The black horse followed Hesseth’s past the mouth of the crevasse and into the darkness beyond. In the distance Damien could hear his own horse squealing, and he hoped that in its dying madness it would at least provide an obstacle for the armed men who were sure to follow. The walls of the crevasse scraped against them as the horses struggled along its jagged bottom. Damien had gotten a firm enough knee-grip on the horse’s flanks that his crotch was no longer slamming down onto the saddle with every step—thank God for that—and he watched the chasm walls pass by all too slowly, as the horses picked their way in near-darkness over boulders and crevices and water-filled potholes. Damien was painfully aware of how precariously those tons of rocks overhead seemed to be balanced, of how very close the looming walls were pressed against them. If there were an aftershock now ... but no, he mustn’t think of that. Just keep riding. Just hang on. They were committed now, for better or for worse, and there was nothing they could do one way or the other to save themselves if an earthquake did come. Not without being able to Work.
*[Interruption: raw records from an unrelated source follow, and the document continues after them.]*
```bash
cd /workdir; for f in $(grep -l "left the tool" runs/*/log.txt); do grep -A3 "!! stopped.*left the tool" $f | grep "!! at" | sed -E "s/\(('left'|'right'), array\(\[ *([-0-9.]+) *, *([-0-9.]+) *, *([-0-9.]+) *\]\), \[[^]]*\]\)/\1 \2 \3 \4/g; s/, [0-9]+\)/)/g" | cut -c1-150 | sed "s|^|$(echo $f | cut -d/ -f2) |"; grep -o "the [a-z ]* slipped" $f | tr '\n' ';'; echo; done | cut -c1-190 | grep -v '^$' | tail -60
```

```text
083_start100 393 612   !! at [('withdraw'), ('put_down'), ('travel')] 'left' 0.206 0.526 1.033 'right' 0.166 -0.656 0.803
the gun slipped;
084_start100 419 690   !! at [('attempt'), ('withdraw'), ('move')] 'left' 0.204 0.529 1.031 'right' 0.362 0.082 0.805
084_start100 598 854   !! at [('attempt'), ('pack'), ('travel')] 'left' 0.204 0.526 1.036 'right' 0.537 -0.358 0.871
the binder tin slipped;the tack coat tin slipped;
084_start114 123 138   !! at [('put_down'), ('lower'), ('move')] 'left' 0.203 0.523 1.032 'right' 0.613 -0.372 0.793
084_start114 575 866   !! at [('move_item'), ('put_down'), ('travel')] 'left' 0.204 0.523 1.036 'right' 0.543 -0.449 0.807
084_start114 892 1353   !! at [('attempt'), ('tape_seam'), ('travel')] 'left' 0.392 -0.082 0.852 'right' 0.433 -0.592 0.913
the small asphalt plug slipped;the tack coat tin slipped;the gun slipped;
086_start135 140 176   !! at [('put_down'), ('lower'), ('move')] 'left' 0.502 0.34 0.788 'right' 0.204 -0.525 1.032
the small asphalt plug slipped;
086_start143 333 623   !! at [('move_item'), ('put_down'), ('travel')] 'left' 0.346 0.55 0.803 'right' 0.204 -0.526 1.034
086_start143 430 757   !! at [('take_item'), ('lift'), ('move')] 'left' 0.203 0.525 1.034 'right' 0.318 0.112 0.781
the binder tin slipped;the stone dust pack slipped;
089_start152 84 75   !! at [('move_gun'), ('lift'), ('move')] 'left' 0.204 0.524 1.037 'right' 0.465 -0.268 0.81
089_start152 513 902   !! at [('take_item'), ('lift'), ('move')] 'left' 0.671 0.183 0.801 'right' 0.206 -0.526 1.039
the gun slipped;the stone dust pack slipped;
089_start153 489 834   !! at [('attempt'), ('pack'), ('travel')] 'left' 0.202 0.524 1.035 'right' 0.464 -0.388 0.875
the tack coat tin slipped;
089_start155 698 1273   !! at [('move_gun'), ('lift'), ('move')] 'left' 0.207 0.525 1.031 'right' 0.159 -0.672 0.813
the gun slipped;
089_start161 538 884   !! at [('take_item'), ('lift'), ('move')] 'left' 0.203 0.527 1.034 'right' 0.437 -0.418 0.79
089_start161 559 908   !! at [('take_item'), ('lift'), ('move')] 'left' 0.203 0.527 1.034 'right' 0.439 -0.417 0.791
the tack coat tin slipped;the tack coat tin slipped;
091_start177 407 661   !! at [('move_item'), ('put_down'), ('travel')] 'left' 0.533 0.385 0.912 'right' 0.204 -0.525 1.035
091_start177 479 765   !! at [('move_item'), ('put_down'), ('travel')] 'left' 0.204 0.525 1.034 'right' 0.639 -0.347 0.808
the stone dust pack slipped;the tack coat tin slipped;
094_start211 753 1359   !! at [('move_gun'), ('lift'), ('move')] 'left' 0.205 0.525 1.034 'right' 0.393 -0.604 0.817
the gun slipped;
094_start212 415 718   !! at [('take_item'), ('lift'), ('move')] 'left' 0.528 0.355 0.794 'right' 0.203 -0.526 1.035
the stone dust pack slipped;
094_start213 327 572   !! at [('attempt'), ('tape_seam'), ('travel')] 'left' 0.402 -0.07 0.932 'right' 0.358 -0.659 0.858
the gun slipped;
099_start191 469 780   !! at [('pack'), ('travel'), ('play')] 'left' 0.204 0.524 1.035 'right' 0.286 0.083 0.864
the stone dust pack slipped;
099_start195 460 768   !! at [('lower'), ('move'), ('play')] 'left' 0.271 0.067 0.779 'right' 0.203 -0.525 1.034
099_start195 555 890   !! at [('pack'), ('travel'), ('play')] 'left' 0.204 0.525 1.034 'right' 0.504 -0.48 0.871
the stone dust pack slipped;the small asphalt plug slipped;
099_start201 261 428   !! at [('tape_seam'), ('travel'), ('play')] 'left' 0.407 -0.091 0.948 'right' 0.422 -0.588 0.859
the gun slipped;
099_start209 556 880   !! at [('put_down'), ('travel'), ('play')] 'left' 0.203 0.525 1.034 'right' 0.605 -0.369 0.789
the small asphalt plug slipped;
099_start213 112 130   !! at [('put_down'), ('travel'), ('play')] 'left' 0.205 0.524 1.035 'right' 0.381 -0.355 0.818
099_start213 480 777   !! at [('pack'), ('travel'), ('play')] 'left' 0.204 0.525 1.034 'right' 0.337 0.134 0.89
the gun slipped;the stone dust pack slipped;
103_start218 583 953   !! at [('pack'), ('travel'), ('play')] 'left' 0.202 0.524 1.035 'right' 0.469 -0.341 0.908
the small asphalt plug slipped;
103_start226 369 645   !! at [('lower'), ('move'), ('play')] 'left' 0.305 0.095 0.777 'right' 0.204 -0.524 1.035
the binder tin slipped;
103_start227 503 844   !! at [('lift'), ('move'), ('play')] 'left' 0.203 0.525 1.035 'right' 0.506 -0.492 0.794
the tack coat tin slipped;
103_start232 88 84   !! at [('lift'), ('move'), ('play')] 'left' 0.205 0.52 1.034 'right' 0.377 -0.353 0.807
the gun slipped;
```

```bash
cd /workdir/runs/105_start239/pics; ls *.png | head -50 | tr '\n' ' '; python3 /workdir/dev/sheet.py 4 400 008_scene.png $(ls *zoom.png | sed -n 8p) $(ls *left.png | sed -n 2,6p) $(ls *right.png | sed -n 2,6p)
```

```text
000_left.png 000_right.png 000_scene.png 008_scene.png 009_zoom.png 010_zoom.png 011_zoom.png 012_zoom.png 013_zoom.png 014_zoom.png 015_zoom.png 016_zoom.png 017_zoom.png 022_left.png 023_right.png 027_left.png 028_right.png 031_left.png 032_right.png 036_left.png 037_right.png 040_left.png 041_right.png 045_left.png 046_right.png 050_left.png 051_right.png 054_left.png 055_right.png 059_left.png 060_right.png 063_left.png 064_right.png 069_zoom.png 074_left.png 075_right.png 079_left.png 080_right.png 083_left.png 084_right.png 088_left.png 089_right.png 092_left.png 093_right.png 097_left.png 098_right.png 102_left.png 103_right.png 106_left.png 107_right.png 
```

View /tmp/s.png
If it shakes, it shakes. If we die, we die. Better come to terms with that now
.
It seemed they rode for eternity like that, but in fact it could have been no more than mere minutes. Damien’s chest and arms were chilled from contact with the unearthly cold of the Hunter’s body, but he managed to hang on to the man. Behind him the priest could hear cries of pursuit; they were not nearly as far behind them as he would like.
We’re not going to make it
, he thought. Fear churned coldly in his gut.
The horses just can’t do it
. Then, to his immense relief, the chasm floor evened out somewhat. Hesseth’s mount bolted forward, and Tarrant’s horse followed suit. But though they were able to pull ahead of their pursuers for a time, so that their cries no longer echoed behind them, Damien knew that the change was only temporary. And when the horses pulled up short before a veritable obstacle course of fallen boulders, he knew with dread certainty that they weren’t going to make it through fast enough. They were going to have to take a stand and fight.